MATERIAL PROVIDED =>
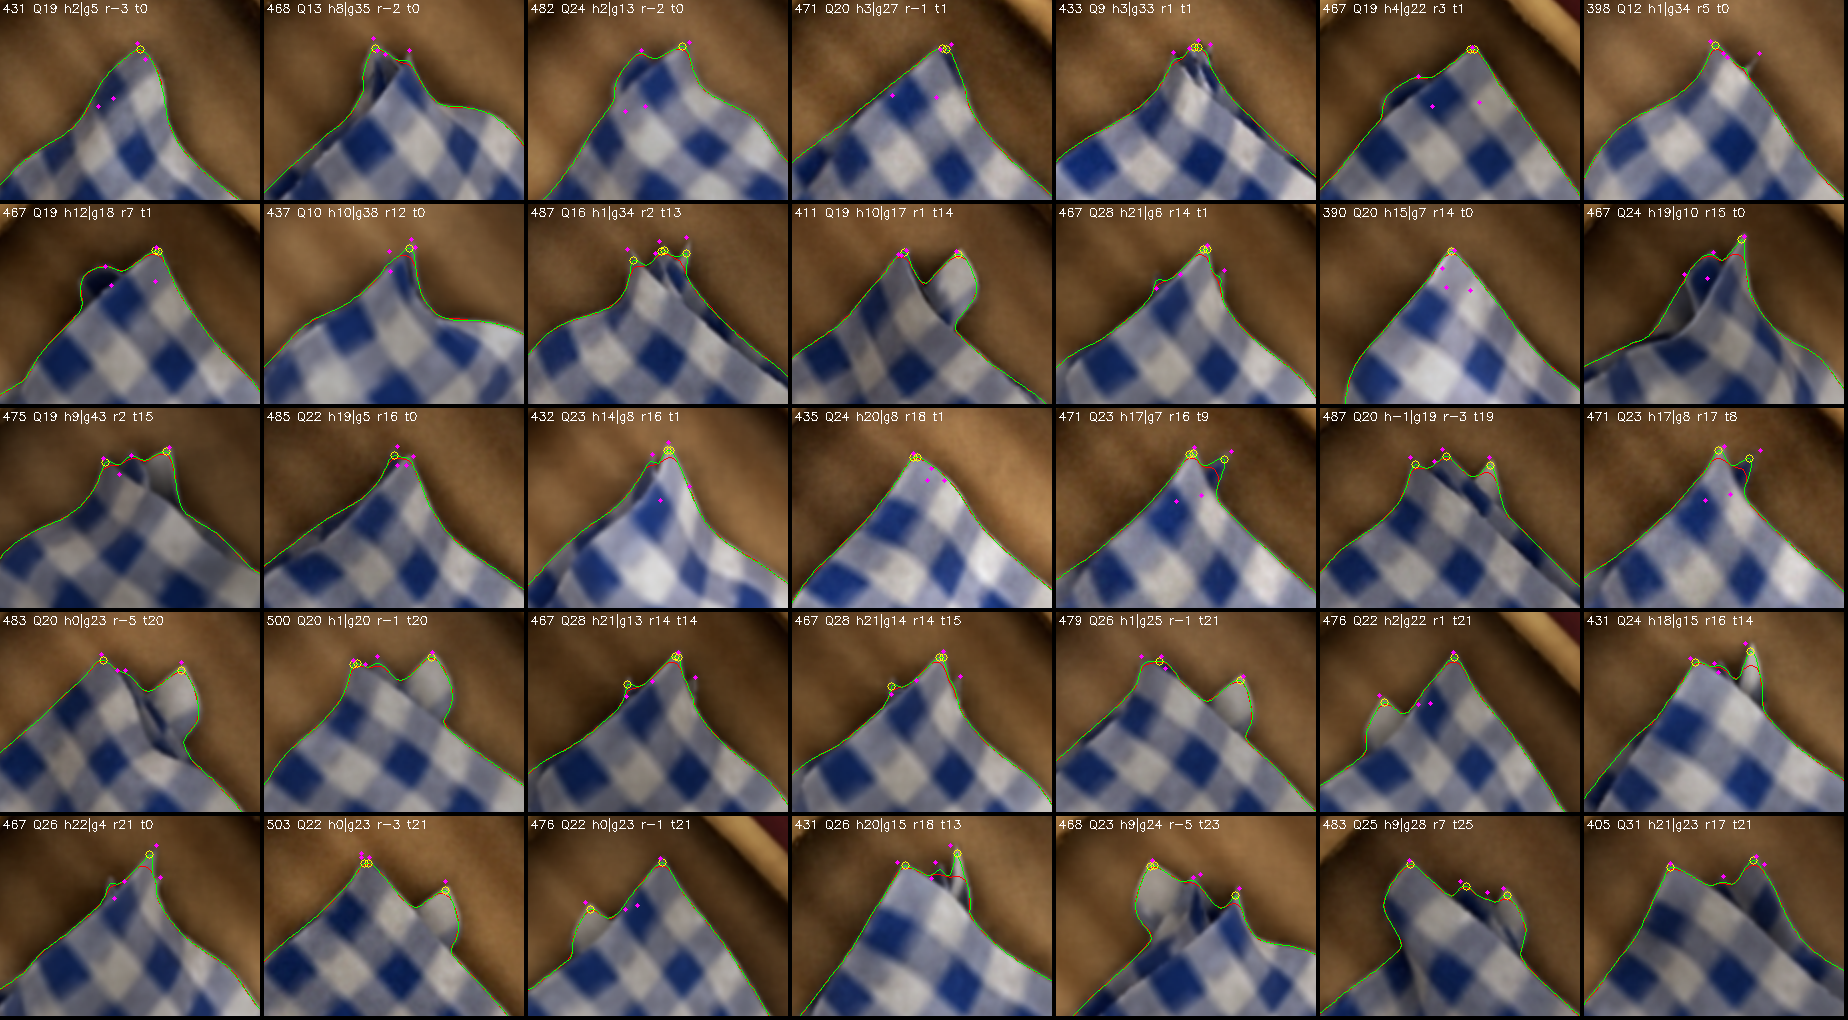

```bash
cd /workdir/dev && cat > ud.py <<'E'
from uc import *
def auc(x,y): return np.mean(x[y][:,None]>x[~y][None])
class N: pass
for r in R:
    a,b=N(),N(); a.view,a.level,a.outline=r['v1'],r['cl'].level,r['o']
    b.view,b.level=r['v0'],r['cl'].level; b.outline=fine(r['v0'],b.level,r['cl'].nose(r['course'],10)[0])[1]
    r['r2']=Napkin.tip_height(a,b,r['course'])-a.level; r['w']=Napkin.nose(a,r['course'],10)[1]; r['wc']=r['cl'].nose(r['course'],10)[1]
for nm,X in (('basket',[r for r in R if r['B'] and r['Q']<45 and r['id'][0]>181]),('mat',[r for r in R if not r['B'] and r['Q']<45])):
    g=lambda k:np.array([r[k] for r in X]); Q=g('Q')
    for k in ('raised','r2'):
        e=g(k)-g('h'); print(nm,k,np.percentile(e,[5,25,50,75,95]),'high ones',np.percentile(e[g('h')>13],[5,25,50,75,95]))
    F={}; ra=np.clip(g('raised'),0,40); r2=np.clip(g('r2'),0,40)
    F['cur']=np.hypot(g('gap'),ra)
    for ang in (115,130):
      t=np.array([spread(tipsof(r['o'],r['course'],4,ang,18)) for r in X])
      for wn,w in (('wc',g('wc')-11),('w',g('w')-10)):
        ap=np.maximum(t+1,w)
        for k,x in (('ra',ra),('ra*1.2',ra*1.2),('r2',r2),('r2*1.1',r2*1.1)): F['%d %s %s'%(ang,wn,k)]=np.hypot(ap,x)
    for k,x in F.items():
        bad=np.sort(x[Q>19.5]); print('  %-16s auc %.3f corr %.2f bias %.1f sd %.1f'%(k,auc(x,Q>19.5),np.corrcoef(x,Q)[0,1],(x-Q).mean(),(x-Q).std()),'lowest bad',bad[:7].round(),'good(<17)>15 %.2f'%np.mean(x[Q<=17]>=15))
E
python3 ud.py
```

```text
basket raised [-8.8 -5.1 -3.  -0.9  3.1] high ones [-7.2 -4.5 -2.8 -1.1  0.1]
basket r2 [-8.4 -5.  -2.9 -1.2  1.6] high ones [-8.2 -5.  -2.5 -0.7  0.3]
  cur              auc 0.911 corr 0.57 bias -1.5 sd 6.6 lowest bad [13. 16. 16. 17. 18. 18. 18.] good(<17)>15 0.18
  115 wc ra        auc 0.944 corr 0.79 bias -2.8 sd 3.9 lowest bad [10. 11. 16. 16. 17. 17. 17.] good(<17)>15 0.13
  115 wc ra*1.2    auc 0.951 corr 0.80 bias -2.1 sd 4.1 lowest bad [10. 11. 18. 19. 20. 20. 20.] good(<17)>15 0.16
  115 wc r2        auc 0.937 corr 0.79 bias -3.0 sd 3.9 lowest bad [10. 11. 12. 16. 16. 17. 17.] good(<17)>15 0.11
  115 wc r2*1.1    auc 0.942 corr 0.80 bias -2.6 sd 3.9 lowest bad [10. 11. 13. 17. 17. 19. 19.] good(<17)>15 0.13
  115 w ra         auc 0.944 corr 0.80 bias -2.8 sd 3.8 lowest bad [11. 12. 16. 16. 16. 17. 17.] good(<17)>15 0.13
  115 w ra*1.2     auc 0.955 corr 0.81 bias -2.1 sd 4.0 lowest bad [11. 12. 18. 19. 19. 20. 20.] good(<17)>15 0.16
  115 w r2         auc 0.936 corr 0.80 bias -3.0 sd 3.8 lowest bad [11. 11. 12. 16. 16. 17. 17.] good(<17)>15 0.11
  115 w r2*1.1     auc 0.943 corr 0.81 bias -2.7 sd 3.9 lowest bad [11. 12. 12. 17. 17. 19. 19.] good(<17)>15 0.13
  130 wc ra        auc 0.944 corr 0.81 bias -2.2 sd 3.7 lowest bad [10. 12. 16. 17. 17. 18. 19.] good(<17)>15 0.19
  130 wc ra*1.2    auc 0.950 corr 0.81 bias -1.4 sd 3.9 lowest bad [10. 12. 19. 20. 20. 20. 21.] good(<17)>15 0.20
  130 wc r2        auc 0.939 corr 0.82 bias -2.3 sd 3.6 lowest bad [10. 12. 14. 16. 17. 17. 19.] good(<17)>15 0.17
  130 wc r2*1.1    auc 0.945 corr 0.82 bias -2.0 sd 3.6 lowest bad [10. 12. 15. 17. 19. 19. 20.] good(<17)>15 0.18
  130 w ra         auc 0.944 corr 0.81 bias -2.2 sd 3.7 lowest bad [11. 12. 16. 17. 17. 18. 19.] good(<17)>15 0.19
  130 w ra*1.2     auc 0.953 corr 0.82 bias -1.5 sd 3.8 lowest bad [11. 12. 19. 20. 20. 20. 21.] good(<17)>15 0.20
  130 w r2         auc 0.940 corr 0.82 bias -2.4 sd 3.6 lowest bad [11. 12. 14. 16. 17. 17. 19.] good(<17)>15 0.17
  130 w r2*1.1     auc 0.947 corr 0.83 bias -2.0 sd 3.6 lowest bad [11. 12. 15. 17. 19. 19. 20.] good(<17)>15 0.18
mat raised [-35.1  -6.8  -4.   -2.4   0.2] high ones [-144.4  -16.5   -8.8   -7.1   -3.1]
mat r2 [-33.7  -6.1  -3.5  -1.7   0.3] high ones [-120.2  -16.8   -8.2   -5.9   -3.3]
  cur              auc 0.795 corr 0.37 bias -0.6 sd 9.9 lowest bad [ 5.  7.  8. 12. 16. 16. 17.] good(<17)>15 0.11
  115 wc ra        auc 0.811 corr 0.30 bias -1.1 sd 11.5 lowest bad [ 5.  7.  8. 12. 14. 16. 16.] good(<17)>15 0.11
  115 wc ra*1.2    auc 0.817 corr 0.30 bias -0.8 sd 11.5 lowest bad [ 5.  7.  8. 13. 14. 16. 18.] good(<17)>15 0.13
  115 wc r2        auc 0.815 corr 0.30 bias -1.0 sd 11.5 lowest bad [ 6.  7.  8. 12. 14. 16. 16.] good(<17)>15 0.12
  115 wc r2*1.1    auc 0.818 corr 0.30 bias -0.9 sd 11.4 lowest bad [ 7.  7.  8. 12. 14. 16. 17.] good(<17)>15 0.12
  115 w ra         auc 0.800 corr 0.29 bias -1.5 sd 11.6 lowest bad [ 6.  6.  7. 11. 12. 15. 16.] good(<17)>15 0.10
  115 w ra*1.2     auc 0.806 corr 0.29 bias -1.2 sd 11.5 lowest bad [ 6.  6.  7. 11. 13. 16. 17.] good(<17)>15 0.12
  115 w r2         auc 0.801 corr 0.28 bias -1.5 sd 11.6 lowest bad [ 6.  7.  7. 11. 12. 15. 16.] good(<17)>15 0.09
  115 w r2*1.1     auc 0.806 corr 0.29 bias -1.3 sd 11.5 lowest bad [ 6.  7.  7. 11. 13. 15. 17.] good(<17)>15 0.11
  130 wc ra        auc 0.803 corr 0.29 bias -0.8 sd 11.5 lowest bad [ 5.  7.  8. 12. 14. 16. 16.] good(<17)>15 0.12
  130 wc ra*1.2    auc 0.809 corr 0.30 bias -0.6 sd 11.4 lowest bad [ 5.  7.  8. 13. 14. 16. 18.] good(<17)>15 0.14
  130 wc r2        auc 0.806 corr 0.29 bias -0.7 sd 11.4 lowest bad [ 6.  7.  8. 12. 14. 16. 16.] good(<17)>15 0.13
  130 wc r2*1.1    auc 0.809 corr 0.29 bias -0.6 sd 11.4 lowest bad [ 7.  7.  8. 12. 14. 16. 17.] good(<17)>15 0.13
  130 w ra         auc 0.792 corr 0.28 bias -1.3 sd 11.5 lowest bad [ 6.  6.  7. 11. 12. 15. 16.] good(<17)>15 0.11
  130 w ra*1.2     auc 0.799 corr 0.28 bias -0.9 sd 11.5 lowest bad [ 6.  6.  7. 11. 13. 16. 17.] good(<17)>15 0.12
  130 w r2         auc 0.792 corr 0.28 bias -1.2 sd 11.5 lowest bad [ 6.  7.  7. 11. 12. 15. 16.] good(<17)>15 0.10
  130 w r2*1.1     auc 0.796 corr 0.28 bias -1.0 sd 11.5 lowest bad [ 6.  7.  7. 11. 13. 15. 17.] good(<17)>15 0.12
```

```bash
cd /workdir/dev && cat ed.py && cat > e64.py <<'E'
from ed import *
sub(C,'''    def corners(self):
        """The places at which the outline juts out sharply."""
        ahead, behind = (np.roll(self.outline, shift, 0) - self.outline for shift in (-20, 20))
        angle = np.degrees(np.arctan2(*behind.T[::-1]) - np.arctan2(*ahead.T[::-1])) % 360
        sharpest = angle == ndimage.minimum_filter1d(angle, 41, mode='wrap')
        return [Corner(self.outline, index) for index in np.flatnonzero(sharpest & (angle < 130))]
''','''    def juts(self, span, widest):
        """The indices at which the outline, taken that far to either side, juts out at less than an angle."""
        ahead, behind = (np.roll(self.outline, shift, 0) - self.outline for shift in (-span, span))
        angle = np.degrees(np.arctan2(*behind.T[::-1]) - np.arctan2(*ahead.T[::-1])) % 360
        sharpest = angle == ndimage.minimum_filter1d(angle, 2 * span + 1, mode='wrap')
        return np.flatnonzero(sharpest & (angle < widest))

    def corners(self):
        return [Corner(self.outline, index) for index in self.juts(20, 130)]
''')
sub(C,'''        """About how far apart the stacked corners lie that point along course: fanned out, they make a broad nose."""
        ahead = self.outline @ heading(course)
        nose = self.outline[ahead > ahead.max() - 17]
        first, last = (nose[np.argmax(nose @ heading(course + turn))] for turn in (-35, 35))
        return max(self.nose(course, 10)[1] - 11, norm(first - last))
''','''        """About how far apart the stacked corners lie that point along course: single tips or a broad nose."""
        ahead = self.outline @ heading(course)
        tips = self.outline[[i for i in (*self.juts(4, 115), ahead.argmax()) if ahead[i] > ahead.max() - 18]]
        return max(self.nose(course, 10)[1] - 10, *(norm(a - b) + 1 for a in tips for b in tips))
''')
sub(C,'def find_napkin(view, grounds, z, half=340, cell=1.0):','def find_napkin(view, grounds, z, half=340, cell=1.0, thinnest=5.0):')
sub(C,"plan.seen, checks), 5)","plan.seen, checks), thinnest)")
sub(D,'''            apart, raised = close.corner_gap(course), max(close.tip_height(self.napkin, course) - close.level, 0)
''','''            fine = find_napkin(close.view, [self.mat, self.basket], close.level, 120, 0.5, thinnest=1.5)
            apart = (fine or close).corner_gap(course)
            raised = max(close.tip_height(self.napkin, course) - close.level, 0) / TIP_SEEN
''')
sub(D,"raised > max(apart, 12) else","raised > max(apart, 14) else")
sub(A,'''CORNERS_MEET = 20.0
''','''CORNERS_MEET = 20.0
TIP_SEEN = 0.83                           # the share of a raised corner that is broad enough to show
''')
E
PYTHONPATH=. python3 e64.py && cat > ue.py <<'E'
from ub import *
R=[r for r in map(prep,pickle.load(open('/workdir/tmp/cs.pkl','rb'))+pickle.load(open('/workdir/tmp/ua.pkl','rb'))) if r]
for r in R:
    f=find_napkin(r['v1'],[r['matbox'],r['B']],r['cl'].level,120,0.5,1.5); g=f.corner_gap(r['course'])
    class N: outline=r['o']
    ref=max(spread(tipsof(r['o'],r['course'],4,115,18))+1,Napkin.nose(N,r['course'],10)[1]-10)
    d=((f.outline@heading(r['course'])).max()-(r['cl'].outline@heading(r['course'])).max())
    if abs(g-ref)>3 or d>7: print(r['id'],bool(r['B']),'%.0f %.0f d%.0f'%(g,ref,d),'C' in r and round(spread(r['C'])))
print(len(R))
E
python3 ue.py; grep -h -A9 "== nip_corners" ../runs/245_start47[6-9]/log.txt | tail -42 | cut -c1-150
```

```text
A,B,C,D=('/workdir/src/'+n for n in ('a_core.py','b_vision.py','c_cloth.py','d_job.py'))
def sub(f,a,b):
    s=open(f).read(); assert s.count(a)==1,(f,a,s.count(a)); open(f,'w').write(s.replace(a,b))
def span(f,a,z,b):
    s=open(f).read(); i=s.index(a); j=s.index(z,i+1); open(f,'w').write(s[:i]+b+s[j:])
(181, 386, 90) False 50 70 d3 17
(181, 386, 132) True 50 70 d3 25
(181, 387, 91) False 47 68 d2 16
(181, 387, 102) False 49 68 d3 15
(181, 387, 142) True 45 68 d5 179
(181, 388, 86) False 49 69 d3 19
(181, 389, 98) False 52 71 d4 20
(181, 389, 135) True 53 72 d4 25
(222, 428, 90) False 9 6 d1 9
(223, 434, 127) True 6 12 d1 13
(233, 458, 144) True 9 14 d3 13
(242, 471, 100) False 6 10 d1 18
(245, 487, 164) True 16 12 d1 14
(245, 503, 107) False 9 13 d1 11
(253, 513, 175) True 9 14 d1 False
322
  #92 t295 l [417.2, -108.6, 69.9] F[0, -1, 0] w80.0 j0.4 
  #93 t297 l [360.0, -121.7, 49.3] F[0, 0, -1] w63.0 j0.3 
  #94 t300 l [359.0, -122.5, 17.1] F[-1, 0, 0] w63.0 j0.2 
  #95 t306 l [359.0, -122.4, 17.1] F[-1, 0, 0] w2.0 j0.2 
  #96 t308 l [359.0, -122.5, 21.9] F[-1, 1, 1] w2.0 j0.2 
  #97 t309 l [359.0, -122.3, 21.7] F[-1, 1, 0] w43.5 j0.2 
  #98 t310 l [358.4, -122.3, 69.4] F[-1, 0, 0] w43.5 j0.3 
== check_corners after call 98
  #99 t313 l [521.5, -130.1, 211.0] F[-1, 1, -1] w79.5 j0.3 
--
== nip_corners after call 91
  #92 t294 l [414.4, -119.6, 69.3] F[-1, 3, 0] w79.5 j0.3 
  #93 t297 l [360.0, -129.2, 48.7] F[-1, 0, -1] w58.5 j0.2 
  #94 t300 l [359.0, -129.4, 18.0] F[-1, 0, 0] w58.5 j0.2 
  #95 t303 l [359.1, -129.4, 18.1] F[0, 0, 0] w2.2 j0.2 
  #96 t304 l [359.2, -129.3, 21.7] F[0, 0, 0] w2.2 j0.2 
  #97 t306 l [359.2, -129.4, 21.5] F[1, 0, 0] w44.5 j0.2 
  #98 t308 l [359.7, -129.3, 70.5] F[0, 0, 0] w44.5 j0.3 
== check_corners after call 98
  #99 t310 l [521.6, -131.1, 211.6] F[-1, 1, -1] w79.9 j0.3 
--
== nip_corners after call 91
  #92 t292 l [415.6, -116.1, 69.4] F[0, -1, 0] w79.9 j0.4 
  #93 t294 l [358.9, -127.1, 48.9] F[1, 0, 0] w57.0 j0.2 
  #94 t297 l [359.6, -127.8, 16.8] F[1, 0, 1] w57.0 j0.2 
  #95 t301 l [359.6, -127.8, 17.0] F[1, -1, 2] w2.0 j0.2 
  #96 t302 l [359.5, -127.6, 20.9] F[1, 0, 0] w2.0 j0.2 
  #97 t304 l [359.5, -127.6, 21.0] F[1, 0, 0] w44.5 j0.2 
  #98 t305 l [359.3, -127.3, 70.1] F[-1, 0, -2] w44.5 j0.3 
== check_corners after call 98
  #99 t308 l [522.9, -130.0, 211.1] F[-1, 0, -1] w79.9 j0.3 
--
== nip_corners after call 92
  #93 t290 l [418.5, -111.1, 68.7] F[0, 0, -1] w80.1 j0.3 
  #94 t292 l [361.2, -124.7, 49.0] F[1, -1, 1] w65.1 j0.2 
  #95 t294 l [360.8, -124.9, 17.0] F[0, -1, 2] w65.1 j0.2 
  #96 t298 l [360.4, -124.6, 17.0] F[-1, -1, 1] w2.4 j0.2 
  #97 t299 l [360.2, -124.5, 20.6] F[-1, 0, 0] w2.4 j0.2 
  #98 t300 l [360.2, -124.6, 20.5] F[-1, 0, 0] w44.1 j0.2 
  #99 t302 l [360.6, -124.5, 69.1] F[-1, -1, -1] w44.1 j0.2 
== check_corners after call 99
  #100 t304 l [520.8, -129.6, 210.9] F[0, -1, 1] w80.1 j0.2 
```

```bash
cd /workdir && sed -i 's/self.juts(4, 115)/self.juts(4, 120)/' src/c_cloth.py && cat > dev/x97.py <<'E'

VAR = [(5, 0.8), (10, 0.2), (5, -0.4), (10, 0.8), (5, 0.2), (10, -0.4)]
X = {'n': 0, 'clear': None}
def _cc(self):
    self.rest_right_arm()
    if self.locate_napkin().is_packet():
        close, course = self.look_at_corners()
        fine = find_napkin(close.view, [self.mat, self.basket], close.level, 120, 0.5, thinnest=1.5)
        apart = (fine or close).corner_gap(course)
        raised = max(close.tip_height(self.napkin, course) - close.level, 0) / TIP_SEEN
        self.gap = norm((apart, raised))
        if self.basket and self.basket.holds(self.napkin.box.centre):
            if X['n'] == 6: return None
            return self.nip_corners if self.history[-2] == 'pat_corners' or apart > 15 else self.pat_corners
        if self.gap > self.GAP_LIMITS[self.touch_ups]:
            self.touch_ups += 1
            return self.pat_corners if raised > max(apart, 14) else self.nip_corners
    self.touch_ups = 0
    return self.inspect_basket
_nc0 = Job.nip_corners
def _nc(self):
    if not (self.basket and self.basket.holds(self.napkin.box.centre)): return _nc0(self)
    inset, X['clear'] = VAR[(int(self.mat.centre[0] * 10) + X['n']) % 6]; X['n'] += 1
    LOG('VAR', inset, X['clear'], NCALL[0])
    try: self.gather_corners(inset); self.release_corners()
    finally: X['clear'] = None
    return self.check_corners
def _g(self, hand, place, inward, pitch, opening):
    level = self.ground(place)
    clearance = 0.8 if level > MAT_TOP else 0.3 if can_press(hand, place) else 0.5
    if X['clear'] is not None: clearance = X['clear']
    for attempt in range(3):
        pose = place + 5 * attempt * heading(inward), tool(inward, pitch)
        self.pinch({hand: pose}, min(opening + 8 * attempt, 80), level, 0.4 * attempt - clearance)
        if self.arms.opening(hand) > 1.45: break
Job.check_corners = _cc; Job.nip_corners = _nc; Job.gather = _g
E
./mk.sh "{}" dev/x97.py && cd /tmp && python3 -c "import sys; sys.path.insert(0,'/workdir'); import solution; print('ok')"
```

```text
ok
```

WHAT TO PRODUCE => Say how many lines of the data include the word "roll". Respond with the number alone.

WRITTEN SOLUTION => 2